Разумеется, я не против. Возраст, увы, никого не красит, и даже самый блистательный ум подвержен действию неумолимых законов природы. Почему, однако, этот вполне естественный и очень грустный процесс должен сопровождаться обидой?

— Он еще жалуется! — не унимался директор. — Мы ему и грамоту выписали, и премию дали в размере месячного оклада. А он даже не явился их получить. Кому на кого обижаться, хотел бы я знать?..

Директор так и не знал, кому на кого обижаться. На самом деле — не знал…

Бестактность ранит того, кому она адресована, но унижает того, кто ее себе позволяет. Хотя вроде бы она признак независимости и силы, практически она всегда оружие слабых, не способных добиться иначе желанного для них результата. Но бестактность не только ранит.
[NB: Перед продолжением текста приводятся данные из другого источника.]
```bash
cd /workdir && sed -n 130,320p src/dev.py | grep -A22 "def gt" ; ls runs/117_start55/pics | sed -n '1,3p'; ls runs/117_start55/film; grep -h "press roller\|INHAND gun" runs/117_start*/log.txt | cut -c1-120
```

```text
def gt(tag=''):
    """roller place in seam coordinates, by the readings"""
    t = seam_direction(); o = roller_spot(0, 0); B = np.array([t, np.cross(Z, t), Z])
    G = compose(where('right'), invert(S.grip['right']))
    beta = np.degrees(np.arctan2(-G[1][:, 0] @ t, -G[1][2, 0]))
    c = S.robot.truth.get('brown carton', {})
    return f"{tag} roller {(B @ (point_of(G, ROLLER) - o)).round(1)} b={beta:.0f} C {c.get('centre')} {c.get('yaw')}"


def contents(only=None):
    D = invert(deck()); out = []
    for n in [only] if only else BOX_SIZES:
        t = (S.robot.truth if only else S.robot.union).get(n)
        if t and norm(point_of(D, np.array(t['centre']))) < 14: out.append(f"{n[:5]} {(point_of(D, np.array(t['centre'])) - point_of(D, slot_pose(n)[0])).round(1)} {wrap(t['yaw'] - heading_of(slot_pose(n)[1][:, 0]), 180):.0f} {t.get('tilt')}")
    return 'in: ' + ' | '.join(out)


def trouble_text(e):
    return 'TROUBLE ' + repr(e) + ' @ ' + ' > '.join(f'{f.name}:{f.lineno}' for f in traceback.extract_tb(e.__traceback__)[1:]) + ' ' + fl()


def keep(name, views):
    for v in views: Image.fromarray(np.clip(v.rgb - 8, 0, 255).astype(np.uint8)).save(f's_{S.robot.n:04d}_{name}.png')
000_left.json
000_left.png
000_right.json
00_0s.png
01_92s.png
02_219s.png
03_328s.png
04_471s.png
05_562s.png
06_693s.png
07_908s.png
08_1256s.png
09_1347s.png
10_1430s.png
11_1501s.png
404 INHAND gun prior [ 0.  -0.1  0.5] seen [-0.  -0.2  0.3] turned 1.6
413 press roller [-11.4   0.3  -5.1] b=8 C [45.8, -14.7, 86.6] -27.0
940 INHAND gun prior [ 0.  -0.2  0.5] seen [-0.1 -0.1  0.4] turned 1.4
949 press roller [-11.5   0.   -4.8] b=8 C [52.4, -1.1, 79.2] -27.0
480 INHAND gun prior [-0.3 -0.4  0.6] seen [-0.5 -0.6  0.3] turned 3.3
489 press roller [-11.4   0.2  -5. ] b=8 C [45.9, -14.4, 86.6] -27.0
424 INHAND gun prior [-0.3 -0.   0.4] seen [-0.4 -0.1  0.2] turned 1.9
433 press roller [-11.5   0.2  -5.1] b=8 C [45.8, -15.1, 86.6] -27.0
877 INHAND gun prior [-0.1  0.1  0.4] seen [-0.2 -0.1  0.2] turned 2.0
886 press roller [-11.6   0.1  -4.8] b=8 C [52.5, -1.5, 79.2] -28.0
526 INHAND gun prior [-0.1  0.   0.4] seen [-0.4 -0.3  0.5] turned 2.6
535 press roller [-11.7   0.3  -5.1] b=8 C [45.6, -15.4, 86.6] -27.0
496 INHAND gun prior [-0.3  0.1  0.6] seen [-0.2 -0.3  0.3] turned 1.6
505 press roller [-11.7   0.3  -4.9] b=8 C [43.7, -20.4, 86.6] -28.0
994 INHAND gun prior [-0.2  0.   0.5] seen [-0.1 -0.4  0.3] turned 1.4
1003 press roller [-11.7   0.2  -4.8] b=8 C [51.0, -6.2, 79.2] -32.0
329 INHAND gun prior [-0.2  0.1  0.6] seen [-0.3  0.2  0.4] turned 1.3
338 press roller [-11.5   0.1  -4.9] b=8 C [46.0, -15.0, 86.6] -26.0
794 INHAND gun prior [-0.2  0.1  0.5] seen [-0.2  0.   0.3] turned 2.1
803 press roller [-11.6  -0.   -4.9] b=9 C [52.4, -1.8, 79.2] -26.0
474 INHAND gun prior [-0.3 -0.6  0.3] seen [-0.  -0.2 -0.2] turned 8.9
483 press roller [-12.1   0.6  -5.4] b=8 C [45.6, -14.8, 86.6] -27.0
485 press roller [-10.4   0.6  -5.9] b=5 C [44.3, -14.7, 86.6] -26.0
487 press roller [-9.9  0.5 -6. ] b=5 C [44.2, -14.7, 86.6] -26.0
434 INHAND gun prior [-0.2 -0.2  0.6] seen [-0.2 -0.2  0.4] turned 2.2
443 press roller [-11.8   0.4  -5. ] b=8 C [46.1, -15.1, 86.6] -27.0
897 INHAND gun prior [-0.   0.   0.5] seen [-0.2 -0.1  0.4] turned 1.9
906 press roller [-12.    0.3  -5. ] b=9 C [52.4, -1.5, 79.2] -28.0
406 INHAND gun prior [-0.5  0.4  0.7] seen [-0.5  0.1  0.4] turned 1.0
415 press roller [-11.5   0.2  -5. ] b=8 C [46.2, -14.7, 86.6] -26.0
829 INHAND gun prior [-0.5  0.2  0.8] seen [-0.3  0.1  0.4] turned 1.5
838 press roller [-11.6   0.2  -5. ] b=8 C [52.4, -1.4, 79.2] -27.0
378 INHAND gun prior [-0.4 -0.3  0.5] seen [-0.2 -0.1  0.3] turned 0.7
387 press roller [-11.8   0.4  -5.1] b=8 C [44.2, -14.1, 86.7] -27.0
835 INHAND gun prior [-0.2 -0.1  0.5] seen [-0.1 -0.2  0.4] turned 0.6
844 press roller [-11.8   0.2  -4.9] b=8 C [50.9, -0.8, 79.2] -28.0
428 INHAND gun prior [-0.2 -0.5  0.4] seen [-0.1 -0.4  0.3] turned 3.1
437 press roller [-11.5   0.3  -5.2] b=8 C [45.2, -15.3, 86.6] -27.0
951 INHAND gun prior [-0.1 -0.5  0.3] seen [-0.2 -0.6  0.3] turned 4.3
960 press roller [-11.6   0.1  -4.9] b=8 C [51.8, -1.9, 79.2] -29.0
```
В ней тонет и то разумное, чем пытаются ее прикрыть, оправдать. Если руководитель лаборатории (привожу случай, рассказанный в одном из читательских писем) хочет достигнуть высоких научных результатов, понукая и подгоняя своих сотрудников, дрожащих от одного лишь вида его начальнического ока, обижая их, превращая в безропотных роботов, то сомнителен и конечный эффект, которым он хвастается в своих отчетах.

Ибо для нас важно не только  ч т о, но и  к а к.

А всегда ли в бушующих страстях производственных собраний, в спорах за «круглым столом», в полемическом задоре на печатной трибуне, отстаивая дорогую нам мысль, — всегда ли мы выбираем точные, необидные слова, критикуя, осуждая или просто возражая своему оппоненту? Ведь даже преступника, заслуживающего суровейшего из всех наказаний, нельзя оскорблять, нельзя задевать его личное достоинство, нельзя использовать выражения, унижающие его человеческое «я». Наказание — да! Но не грубость…

Так не слишком ли мы порой благодушны, когда обидные слова, обращенные не к преступнику, а к товарищу, коллеге, срываются с уст иного оратора или полемиста? Не признаем ли мы молчаливо тем самым правомерность бестактности? Не превращаем ли ее, вопреки незыблемым правилам нашей морали, в нечто извинительное, в какую-то милую слабость? Не обкрадываем ли этим духовно и нравственно сами себя?

Мне прислали вырезку из газеты — рецензию одного журналиста на книгу другого журналиста. Рецензент счел эту книгу порочной, ошибочной, даже вредной, и я, ничего, к сожалению, не смысля в вопросах, о которых идет речь (книга — о футболе), сразу, без обсуждения, полностью и безоговорочно считаю справедливыми все замечания, которые адресует автору его критик. Но вот что мне непонятно: если критик прав, то почему ему для утверждения правоты мало одних аргументов? Почему он должен, как к подпоркам и костылям, прибегать еще и к брани? «Схоласт», «дилетант», «полуслепец, забравшийся на куриный насест и не видящий дальше своего носа», — это что, для усиления позиции?

Оскорбить противника еще не значит его победить. Древние римляне, которые знали толк в дискуссиях и оставили бессмертные образцы полемического искусства, завещали нам не пользоваться «аргументами», обращенными к личности, а не к существу спора, — ибо никакие это вовсе не аргументы, а булавочные уколы, ранящие, но ничего не доказывающие. Решительно ничего!

Откуда оно, это пренебрежение чувствами человека, его переживанием, его болью? Только ли от невоспитанности, от недостаточно высокой культуры, от отсутствия тех навыков человеческого общения, которые в совсем недавние времена жеманно именовались правилами хорошего тона? Или еще от «модного», в высшей степени «современного» прагматизма, что повелевает превыше всего ставить «интересы дела», не считаясь со столь сомнительными, неосязаемыми и бесконечно старомодными категориями, как эмоции и сантименты?